Zherebtsov Evgeny A, Zharkikh Elena V, Loktionova Yulia I, Zherebtsova Angelina I, Sidorov Victor V, Rafailov Edik U, Dunaev Andrey V
IEEE Trans Biomed Eng. 2023 Nov;70(11):3073-3081. doi: 10.1109/TBME.2023.3275654. Epub 2023 Oct 19.
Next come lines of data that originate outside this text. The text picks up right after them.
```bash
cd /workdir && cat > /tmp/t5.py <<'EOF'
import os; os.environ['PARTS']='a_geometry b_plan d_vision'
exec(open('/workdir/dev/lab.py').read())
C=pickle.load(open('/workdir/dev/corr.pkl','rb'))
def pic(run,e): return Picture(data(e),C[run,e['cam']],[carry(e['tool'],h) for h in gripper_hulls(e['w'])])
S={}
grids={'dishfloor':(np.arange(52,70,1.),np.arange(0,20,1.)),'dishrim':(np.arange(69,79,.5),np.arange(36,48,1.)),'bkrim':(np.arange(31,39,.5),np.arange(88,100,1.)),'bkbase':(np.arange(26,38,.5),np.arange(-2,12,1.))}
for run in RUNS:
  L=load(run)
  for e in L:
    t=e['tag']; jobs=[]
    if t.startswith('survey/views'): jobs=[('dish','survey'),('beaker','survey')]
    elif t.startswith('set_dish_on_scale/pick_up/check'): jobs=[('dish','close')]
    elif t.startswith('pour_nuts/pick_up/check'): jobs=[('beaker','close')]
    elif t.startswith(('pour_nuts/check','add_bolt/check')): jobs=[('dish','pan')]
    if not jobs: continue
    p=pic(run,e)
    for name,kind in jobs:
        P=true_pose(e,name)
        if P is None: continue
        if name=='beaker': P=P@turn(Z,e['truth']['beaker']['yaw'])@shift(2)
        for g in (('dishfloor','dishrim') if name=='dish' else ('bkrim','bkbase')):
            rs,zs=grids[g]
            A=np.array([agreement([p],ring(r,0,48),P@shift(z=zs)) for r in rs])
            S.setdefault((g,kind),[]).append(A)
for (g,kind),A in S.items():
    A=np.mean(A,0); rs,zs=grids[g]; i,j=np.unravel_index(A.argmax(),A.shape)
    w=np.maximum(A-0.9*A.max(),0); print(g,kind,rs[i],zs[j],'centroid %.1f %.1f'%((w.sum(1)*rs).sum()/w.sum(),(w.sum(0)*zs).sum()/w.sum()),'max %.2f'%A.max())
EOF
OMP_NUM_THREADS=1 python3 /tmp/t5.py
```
This article presents clinical results of wireless portable dynamic light scattering sensors that implement laser Doppler flowmetry signal processing. It has been verified that the technology can detect microvascular changes associated with diabetes and ageing in volunteers. Studies were conducted primarily on wrist skin. Wavelet continuous spectrum calculation was used to analyse the obtained time series of blood perfusion recordings with respect to the main physiological frequency ranges of vasomotions. In patients with type 2 diabetes, the area under the continuous wavelet spectrum in the endothelial, neurogenic, myogenic, and cardio frequency ranges showed significant diagnostic value for the identification of microvascular changes. Aside from spectral analysis, autocorrelation parameters were also calculated for microcirculatory blood flow oscillations. The groups of elderly volunteers and patients with type 2 diabetes, in comparison with the control group of younger healthy volunteers, showed a statistically significant decrease of the normalised autocorrelation function in time scales up to 10 s. A set of identified parameters was used to test machine learning algorithms to classify the studied groups of young controls, elderly controls, and diabetic patients. Our conclusion describes and discusses the classification metrics that were found to be most effective.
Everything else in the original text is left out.